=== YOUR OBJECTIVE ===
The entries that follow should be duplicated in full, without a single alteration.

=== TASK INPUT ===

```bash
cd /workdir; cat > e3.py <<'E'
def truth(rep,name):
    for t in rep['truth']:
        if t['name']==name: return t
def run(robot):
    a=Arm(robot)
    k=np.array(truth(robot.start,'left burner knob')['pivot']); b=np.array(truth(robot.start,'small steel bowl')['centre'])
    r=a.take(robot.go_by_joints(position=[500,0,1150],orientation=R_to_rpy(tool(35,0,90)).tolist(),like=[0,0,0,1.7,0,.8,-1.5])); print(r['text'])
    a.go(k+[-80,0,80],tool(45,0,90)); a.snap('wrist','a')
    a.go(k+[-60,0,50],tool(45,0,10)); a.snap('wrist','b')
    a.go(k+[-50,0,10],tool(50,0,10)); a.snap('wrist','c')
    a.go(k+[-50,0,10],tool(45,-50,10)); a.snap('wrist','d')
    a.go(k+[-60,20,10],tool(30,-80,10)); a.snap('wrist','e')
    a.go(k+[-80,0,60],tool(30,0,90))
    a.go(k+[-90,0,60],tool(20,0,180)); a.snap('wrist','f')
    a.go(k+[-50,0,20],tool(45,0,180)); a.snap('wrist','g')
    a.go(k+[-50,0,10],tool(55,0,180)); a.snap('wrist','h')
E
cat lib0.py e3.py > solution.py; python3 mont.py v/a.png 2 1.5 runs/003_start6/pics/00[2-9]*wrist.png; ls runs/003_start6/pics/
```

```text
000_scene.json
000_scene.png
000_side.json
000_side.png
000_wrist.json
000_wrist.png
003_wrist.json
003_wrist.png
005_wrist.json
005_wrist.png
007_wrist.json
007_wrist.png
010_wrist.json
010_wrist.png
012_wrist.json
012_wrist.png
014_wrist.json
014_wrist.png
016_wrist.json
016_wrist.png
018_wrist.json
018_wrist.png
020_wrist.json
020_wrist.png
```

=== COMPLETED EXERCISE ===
```bash
cd /workdir; cat > e3.py <<'E'
def truth(rep,name):
    for t in rep['truth']:
        if t['name']==name: return t
def run(robot):
    a=Arm(robot)
    k=np.array(truth(robot.start,'left burner knob')['pivot']); b=np.array(truth(robot.start,'small steel bowl')['centre'])
    r=a.take(robot.go_by_joints(position=[500,0,1150],orientation=R_to_rpy(tool(35,0,90)).tolist(),like=[0,0,0,1.7,0,.8,-1.5])); print(r['text'])
    a.go(k+[-80,0,80],tool(45,0,90)); a.snap('wrist','a')
    a.go(k+[-60,0,50],tool(45,0,10)); a.snap('wrist','b')
    a.go(k+[-50,0,10],tool(50,0,10)); a.snap('wrist','c')
    a.go(k+[-50,0,10],tool(45,-50,10)); a.snap('wrist','d')
    a.go(k+[-60,20,10],tool(30,-80,10)); a.snap('wrist','e')
    a.go(k+[-80,0,60],tool(30,0,90))
    a.go(k+[-90,0,60],tool(20,0,180)); a.snap('wrist','f')
    a.go(k+[-50,0,20],tool(45,0,180)); a.snap('wrist','g')
    a.go(k+[-50,0,10],tool(55,0,180)); a.snap('wrist','h')
E
cat lib0.py e3.py > solution.py; python3 mont.py v/a.png 2 1.5 runs/003_start6/pics/00[2-9]*wrist.png; ls runs/003_start6/pics/
```

```text
000_scene.json
000_scene.png
000_side.json
000_side.png
000_wrist.json
000_wrist.png
003_wrist.json
003_wrist.png
005_wrist.json
005_wrist.png
007_wrist.json
007_wrist.png
010_wrist.json
010_wrist.png
012_wrist.json
012_wrist.png
014_wrist.json
014_wrist.png
016_wrist.json
016_wrist.png
018_wrist.json
018_wrist.png
020_wrist.json
020_wrist.png
```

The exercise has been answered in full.